Gottesdienst Endorses LCMS Logo

The inter-web has somehow conspired to use our technical incompetence against us. So the post is gone, but the comments remain.

Here is the gist of the original: Gottesdienst loves the new Marian emphasis of the LC-MS as shown above in the non-crossing cross. Finally, the synod is coming our way, de-emphasing the death of the Christ (for how could that thing above be an instrument of death or sacrifice?) while promoting the co-redremptrix, and spending money wisely.

But inquiring minds want to know, if the old burgundy was based upon Ralph Bohlman's living room and his wife's favorite color, from whence cometh this Marian hue?


  1. I think I'm about to be raptured . . .

  2. And here I thought that LCMS had a thing for the band Petra. They started with a shade of red on the first verse and have now moved on to the second:

    Blue is the color of a heart so cold
    That will not bend when the story's told
    Of the love of God for a sinful race
    Of the blood that flowed down Jesus face
    That gave us life, that can make us grow
    That can keep our hearts from growing cold.
    ("The Coloring Song," 1981)

    Let the meetings begin for the future move to gold.

  3. Is the title supposed to be "endorses" or "endures"?

    Pr.

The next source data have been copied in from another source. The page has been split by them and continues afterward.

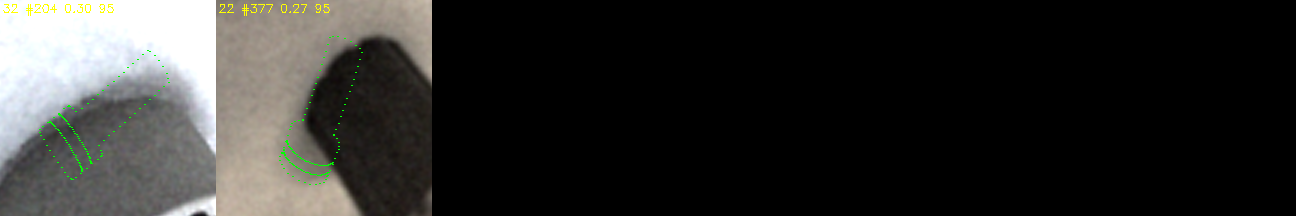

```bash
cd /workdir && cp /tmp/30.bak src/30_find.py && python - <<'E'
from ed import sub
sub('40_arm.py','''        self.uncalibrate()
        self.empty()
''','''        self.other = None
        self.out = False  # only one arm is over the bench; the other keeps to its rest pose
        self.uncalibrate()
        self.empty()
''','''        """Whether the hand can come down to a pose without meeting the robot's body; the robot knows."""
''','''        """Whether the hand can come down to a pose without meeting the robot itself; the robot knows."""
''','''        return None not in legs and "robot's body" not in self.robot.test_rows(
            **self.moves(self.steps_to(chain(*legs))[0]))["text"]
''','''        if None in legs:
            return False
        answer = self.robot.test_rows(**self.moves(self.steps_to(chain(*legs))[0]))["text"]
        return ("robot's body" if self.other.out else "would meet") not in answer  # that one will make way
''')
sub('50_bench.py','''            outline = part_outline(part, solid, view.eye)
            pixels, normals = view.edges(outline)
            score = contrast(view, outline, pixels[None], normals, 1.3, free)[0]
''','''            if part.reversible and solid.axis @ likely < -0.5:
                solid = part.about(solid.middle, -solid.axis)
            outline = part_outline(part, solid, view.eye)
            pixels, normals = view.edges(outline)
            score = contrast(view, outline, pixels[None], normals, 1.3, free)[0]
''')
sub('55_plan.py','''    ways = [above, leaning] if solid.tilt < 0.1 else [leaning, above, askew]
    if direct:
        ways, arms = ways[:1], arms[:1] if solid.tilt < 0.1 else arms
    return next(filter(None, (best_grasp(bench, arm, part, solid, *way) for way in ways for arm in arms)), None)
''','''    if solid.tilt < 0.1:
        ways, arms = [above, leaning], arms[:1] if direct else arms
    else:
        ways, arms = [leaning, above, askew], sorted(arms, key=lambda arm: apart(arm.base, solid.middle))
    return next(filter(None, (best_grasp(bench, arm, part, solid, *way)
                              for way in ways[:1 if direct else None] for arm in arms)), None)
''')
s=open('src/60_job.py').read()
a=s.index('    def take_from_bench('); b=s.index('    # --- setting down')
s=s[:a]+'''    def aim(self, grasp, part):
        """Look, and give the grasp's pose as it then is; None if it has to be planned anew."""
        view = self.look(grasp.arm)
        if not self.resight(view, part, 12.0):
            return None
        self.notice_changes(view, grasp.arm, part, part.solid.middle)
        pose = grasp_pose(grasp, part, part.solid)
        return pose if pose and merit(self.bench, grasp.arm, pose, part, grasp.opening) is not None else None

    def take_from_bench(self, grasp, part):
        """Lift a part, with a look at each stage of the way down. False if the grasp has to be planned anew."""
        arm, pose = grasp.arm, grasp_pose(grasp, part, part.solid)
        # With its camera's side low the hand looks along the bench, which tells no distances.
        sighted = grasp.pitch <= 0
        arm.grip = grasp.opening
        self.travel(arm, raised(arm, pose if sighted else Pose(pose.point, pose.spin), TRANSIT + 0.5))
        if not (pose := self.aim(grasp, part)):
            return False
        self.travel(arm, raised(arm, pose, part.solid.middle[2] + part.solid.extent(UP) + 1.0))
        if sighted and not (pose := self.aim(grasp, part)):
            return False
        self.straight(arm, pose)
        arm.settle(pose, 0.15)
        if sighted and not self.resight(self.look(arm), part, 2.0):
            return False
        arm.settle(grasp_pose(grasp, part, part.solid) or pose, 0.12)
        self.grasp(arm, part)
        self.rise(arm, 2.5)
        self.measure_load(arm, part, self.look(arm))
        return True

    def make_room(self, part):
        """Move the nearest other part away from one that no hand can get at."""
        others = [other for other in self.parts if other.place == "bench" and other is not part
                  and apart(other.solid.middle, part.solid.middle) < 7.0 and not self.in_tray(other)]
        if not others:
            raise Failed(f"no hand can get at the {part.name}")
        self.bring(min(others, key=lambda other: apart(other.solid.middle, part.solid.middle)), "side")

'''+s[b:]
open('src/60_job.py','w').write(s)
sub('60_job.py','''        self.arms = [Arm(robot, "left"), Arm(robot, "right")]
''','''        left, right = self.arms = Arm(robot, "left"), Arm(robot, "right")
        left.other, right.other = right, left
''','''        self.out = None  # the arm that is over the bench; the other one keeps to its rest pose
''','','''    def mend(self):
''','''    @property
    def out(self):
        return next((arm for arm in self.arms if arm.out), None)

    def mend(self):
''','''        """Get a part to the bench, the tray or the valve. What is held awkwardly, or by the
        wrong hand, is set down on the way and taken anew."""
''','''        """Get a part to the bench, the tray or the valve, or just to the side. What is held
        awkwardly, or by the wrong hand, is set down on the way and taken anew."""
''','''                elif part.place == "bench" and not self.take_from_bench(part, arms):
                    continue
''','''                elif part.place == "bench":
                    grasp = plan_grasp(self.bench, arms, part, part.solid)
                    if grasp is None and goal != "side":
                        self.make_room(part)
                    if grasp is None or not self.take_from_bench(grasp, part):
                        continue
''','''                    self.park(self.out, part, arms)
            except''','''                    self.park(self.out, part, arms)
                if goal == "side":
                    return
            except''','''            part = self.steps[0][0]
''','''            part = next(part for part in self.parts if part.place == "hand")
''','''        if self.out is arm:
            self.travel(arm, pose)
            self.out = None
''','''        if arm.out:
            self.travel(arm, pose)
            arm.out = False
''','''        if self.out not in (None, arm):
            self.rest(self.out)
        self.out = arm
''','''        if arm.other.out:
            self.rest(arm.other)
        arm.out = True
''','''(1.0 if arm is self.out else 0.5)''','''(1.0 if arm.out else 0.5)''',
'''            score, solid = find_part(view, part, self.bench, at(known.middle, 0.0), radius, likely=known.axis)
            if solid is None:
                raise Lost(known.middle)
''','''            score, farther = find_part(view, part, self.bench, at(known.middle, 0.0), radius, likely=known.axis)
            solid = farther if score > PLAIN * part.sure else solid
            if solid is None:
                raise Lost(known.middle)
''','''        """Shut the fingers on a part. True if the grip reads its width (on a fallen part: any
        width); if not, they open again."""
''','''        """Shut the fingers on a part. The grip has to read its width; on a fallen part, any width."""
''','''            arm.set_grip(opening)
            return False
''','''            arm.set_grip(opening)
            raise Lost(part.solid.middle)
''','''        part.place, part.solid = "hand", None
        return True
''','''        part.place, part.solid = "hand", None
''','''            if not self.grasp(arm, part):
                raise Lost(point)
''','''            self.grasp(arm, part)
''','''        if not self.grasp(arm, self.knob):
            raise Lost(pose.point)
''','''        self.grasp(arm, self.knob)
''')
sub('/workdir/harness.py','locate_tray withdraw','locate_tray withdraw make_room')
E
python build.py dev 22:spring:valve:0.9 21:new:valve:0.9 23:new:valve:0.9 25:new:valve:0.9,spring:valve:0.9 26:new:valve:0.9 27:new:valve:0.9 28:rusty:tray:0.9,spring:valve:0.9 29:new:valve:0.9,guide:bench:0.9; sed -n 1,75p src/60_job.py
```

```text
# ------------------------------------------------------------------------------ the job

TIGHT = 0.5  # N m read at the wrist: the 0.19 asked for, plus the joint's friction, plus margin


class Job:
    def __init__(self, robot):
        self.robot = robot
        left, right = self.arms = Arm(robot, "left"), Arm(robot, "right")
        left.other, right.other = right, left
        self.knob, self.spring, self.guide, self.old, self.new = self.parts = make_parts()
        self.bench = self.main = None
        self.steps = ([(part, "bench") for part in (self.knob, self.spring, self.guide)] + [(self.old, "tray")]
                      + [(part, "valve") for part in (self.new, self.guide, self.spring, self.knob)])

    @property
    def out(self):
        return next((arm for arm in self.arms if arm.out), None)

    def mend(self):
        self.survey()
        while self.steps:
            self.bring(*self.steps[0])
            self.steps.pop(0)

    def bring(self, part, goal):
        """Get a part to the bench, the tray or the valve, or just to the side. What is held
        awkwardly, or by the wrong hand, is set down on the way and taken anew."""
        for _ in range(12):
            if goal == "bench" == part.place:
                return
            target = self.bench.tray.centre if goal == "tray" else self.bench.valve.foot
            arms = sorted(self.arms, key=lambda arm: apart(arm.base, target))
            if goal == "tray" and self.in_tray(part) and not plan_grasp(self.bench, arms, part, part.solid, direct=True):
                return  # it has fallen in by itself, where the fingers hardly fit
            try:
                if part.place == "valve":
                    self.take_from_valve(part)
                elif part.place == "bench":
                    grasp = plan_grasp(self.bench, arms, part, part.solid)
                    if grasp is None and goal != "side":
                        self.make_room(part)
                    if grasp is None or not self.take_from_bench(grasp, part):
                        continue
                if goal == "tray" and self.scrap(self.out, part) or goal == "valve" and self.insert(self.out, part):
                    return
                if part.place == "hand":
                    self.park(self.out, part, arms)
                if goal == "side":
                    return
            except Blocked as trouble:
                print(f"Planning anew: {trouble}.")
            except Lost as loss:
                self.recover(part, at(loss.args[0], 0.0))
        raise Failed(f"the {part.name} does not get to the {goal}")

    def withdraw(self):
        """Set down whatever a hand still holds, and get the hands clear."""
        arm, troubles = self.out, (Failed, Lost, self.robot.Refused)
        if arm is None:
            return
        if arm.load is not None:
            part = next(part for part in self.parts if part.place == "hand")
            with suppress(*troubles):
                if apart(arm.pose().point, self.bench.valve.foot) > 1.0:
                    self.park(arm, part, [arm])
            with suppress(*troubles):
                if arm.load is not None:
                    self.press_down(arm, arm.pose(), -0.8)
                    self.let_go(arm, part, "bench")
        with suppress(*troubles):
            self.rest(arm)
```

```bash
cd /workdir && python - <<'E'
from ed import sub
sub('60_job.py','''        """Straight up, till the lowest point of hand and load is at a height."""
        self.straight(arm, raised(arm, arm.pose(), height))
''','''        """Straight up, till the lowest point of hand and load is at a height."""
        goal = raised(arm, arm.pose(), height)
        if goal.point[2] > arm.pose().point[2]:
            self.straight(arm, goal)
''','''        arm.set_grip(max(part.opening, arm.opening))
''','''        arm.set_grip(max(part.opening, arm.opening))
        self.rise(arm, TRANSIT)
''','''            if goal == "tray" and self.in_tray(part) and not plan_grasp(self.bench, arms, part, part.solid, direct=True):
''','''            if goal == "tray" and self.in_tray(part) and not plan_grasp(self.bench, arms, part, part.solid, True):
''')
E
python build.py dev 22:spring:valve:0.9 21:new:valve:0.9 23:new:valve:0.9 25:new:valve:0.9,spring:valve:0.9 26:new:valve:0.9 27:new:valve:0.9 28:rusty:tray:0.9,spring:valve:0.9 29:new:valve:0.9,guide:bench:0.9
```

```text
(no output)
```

Tim Winterstein

  4. there fixed it for you...

    "...if BOTH the old burgundy and the NEW BLUE were based upon Ralph KRAMDEN'S living room..."

  5. A description of both the burgundy and the blue symbol. Six plastic or a maleable metal paddles like you might use to stir a can of paint. They are divided 3 and 3 and each set is bent in a particular way so that each set of 3 padddles lines up and all bent the same way. They all make the letter "L", though turned in different directions. The paddles are of different widths, widest in front, thinest in back and the color goes from deep in the foreground and light in the background. The two sets of 3 bent paddles are moved together, though not touching, and turned so that the bend is centered to all the image. The visual effect is a set of 3 crosses, one imposed upon the other, until you look closer and see it's just a trick of the eye that makes them look like crosses. Some paddle corners have been rounded off.
    Excellent example of minimalist symbolism. The apparent cross image made by the bent paddles leads me to think this is a symbol used by Christians. It is so minimal, it could be used by any Christians. As a brand logo, it does work to clearly distinguish something christian. As a branding logo it works eventhough the only message in it is "bent paddles that are almost crossed." The almost crossing is a massage of ambivalance about the cross symbol. I'd expect a church with this kind of symbol would be ambivalent about a lot of things and symbols that aren't what they seem. Folks, that's a true fit for the LC-MS as it is.